1.  Do plan for your visit. Check the weather, our website and take a look at the information we have on kiosks inside the park.  The information can make your park experience better. We share park history, trail information and useful tips.  Our signage on parking and directions inside the park is there to ensure everyone can visit the park with minimal impact to the resource --so that resource can be there for generations to enjoy.

2.  Don’t create a scene or cause a traffic problem when a park reaches capacity. We frequently have to close parks because they are full.  The person turning you around is just trying to keep traffic and visitors safe.  They have had every reason why they need to make an exception thrown at them. Understand that we are closing it for the protection of the resource and safety of our visitors.  Whether you have a park passport, or have already been in that day and left, we are sorry you will have to come back later.  Please be patient.

3.  Do ask questions. We are here to help.  While we may be busy, and stopping at the gate may not be an option, many parks have visitor centers and offices where you can speak with someone. If during your visit you encounter a problem, please tell an employee so we can address it while you are there.  Don’t let a problem we may have been able to address ruin your experience.

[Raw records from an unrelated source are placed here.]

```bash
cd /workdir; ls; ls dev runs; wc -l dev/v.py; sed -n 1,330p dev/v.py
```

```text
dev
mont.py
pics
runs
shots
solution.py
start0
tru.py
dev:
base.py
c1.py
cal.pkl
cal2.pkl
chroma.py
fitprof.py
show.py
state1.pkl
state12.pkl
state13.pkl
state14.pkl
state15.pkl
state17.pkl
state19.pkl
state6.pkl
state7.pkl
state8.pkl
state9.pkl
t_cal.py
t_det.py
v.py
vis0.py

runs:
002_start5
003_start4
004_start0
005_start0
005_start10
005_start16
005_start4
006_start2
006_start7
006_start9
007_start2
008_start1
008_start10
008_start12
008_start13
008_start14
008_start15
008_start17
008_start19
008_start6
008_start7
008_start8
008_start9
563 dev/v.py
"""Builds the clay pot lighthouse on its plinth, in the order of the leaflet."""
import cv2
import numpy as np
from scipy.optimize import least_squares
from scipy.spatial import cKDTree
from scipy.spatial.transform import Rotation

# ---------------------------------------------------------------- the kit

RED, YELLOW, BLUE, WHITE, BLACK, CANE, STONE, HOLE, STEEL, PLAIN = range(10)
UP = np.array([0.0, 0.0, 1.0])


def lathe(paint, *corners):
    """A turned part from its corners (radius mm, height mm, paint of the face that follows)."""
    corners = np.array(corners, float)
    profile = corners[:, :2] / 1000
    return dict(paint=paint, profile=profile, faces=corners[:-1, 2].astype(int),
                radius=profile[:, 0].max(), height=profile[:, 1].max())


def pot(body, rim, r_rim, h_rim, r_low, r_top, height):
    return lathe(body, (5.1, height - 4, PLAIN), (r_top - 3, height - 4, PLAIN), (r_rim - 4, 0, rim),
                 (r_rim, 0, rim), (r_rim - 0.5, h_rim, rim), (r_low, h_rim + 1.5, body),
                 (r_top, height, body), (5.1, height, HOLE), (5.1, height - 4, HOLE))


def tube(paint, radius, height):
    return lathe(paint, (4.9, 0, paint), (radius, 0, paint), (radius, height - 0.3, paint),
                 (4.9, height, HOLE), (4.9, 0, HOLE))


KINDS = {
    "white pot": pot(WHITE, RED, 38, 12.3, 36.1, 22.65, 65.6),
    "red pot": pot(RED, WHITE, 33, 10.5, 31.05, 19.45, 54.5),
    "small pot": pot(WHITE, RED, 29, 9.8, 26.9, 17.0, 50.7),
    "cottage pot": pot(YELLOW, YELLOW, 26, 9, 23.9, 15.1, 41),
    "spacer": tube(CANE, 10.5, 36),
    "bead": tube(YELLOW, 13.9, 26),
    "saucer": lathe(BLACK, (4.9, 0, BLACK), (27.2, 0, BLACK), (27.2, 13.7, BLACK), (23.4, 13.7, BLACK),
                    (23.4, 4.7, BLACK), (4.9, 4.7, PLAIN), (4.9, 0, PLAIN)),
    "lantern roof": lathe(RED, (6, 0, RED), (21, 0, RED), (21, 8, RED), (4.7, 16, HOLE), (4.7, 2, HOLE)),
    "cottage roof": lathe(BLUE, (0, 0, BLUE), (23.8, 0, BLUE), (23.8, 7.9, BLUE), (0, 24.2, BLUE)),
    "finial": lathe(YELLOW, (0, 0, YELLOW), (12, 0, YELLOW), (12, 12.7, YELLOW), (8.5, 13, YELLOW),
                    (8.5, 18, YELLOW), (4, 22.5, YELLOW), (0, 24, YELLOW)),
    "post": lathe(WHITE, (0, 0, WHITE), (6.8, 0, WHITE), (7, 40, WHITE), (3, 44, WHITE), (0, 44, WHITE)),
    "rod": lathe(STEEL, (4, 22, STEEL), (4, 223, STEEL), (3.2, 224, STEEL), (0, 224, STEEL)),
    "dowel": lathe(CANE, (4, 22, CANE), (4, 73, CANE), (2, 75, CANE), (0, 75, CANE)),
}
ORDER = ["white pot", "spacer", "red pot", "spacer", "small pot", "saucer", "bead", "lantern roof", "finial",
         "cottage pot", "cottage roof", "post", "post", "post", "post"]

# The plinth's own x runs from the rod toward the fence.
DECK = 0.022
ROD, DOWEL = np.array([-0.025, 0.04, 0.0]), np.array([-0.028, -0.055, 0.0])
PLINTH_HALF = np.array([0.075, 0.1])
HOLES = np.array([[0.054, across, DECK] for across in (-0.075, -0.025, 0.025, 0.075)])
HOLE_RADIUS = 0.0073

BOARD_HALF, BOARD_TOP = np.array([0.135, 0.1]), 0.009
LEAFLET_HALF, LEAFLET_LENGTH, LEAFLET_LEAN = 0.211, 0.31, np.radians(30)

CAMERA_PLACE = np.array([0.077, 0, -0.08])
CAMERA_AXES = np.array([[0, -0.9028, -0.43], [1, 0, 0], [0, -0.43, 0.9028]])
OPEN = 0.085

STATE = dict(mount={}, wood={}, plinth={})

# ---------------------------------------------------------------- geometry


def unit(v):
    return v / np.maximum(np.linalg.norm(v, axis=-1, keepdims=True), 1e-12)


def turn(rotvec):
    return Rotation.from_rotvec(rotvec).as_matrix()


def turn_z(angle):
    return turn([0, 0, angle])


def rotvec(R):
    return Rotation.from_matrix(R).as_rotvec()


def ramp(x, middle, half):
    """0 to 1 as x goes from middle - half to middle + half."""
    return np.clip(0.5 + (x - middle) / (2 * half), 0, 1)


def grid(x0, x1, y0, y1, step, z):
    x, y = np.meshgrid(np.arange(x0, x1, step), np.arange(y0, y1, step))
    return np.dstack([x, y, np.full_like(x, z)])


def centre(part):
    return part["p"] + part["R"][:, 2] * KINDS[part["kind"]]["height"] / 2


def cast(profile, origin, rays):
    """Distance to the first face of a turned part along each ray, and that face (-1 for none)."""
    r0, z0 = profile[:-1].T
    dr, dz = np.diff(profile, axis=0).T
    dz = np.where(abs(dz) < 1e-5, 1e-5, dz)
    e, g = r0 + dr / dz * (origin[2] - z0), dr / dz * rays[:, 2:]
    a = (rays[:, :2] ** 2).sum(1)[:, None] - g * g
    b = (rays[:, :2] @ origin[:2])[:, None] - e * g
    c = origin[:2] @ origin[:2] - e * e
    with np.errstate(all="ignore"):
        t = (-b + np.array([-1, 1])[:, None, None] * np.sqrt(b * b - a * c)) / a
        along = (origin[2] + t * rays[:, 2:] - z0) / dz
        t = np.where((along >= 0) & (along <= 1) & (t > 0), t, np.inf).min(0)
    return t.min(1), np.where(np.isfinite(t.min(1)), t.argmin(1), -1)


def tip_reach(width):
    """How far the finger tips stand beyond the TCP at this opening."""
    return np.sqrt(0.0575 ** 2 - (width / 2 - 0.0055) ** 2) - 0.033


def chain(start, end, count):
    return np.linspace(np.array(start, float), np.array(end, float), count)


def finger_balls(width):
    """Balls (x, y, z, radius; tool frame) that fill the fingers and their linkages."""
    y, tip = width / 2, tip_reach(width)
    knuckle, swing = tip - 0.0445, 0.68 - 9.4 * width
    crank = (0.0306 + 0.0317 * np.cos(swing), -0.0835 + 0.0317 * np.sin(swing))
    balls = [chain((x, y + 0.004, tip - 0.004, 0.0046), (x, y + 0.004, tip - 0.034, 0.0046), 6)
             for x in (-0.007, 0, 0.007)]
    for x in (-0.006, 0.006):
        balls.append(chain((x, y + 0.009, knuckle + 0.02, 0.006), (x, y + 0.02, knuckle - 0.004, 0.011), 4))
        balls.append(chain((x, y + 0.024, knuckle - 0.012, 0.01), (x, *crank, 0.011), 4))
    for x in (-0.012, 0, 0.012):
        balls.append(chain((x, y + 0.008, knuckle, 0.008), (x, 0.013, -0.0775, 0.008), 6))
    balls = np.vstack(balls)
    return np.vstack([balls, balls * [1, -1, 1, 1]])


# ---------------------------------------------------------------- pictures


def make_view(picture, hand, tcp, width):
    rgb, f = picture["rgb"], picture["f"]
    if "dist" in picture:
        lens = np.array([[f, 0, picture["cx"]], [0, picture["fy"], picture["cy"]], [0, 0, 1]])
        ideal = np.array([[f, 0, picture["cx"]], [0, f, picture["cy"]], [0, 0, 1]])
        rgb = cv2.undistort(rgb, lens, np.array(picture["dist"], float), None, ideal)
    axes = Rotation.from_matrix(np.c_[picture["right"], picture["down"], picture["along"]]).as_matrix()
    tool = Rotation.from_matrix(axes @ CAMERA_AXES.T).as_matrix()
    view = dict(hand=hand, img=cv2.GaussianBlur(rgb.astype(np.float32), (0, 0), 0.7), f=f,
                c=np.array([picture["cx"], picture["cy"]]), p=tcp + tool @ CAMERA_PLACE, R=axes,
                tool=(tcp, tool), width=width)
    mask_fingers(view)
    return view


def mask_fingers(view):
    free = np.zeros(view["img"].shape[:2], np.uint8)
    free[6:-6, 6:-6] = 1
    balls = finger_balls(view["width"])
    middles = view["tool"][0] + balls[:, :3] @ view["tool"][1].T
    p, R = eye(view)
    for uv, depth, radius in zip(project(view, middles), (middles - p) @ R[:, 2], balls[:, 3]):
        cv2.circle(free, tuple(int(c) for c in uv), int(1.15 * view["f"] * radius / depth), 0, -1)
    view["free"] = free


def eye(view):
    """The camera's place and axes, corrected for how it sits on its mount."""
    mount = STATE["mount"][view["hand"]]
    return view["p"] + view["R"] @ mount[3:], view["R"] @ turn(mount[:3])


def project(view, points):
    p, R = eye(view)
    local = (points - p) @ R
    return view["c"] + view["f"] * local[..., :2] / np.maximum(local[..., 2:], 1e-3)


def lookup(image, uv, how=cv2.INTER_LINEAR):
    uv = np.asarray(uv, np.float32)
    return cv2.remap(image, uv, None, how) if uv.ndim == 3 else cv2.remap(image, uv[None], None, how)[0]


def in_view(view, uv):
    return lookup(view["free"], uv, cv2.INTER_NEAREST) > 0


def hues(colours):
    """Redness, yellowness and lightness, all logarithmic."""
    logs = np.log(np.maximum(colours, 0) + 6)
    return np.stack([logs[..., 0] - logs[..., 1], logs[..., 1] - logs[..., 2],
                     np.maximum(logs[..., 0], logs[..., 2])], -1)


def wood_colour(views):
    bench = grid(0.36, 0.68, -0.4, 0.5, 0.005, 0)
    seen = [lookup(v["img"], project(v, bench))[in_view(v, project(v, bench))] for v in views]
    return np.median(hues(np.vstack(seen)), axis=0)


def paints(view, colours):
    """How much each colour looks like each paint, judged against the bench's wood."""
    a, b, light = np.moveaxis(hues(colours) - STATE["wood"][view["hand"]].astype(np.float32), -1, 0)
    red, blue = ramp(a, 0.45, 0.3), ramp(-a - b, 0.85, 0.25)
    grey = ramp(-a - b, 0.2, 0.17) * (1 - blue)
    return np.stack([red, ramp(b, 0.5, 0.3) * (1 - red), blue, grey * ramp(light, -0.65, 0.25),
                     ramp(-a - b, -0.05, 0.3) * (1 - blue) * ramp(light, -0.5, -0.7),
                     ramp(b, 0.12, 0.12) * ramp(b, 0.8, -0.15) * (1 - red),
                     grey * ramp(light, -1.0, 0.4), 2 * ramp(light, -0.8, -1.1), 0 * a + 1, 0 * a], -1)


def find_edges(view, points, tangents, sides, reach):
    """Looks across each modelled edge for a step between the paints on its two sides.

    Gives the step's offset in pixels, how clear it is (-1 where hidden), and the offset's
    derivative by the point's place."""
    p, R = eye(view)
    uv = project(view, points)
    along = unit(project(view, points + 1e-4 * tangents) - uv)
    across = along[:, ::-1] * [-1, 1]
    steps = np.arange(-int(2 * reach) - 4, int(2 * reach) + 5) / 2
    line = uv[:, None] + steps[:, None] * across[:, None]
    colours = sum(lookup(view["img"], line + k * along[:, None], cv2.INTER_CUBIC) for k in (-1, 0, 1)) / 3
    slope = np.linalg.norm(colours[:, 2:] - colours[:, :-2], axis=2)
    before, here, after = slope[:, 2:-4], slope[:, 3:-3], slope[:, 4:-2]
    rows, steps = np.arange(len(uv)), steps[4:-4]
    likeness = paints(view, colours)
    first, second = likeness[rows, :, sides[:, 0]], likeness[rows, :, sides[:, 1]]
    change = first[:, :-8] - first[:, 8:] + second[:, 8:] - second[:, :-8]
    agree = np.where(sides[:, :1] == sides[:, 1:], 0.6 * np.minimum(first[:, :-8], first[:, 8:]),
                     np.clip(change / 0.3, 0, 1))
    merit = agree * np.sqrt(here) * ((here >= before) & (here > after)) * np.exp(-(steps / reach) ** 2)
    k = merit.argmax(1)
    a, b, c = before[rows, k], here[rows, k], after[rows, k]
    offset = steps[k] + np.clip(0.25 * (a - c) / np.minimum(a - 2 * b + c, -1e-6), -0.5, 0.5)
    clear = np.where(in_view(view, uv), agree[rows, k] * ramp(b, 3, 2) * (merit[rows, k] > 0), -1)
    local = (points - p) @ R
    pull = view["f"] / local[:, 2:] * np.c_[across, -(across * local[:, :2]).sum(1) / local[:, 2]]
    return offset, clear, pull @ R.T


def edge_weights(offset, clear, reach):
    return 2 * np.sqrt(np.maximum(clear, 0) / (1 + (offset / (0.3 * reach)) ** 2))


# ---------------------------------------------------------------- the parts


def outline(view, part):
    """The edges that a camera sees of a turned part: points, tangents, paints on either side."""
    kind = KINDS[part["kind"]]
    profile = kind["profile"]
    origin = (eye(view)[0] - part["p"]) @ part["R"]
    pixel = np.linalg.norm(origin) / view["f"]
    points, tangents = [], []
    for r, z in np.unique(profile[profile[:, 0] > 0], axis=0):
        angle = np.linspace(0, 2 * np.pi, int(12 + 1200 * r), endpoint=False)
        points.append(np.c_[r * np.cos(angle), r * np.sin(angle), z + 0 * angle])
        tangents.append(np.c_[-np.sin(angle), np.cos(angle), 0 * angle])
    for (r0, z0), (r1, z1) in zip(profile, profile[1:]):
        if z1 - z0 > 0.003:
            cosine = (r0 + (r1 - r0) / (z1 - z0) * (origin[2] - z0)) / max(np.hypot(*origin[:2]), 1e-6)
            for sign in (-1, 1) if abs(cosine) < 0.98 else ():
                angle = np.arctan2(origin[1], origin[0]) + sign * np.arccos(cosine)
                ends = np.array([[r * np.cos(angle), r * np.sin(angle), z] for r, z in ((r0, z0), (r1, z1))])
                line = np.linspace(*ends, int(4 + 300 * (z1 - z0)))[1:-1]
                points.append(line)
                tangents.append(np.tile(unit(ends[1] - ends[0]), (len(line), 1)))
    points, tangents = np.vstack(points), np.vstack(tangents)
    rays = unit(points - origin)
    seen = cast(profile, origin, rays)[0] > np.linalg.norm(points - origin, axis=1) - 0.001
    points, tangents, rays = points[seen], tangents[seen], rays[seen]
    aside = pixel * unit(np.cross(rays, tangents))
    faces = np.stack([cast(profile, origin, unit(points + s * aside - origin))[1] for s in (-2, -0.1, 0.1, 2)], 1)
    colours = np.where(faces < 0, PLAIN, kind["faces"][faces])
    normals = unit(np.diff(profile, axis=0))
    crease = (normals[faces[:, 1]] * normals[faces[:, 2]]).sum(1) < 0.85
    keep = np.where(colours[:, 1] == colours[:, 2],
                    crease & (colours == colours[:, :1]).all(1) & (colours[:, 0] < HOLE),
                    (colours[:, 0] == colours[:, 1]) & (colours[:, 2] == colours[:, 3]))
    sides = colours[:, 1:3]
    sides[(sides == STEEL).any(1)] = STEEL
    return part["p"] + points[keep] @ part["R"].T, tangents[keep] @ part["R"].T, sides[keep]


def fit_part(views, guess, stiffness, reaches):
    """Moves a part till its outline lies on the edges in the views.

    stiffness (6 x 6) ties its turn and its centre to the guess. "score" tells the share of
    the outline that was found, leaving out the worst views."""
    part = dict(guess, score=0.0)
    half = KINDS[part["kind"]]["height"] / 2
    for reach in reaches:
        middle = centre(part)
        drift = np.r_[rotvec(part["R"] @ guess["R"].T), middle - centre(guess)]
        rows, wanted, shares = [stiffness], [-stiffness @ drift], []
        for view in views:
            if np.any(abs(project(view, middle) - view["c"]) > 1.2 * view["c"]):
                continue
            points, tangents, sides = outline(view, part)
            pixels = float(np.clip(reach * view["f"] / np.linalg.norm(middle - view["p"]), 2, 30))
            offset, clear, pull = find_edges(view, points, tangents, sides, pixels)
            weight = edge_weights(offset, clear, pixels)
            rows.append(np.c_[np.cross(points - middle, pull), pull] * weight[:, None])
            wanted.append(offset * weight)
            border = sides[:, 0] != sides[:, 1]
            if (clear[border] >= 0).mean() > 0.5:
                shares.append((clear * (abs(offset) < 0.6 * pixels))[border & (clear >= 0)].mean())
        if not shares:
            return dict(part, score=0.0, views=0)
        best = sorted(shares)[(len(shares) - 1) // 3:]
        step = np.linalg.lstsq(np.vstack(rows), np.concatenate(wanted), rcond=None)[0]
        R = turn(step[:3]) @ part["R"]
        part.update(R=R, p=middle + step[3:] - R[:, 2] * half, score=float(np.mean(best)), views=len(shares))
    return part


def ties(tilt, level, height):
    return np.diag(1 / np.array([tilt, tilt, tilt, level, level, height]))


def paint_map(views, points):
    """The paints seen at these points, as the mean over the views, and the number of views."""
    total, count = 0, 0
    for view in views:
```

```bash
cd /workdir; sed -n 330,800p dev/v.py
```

4.  Don’t be trashy. With millions of visitors a year, taking out the trash is a daily activity at most parks.  It is labor-intensive and time-consuming, and cuts into the time we have for visitor services and other park needs. When visiting make sure you clean up after yourself, place your trash in the proper refuse containers, or pack it out.

5.  Do share your park experiences with us. Take pictures and create memories while there.  Our staff loves seeing posts tagged on social media, posing for pictures or getting surveys and notes that show how the park is important to you and what your experience was like.

6.  Don’t forget to plan for your dog. If your dog is going to be part of your visit, make sure to consider how you are going to manage them in the park.  All dogs must remain on a leash under your control at all times in the park. In the campground they can be in an appropriate enclosure. Please remember, a dog barking all day at your campsite while you are away, or scarring a child who is afraid of dogs can really impact other visitors' experience. An off-leash dog can disturb ground-nesting birds, create a problem for on-leash dogs, destroy birds or turtle nests and harass other wildlife that needs the park habitat for their home.  Your dog can quickly ruin other visitors' experience at the park or inadvertently damage wildlife.

7.  Do try something new. Our parks offer programs and experiences that can cater to what you already like to do --or offer you a new adventure.  Experiences can range from tubing down a black river to paddling a mountain lake, crabbing in saltwater marshes or finding waterfalls.  Visitors can primitive camp next to a mountain stream, use a camper cabin with a lake view, stay in a 1930’s CCC cabin or relax in a luxury villa.  Try our Ultimate Outsider program or learn how to geocache. We offer something for everybody and something new for you.

8. Don’t do anything you wouldn’t do while visiting someone else’s home --from putting nails in walls for decorations in a cabin, to creating a mess in a restroom facility.  Talk to any park employee, and they can share a story of something someone did that made them shake their head and caused our team extra work. If it’s inappropriate to do in yours or someone else’s home, it is likely inappropriate to do in a park facility.

9. Do be considerate of others. From loud music, an errant frisbee on a crowded beach or inappropriate language, your actions can impact others simply trying to enjoy the park.  Make sure your enjoyment doesn’t come at the expense of someone else's.

Parks are a great place --although those of us that work in them may be slightly biased!  We love sharing them with our visitors and showing off some of the best resources in our state. So, come, be our guest!  We hope you feel welcome and want to come again.  As they say in the south....“you’re welcome to come by anytime”.  We’ll be ready!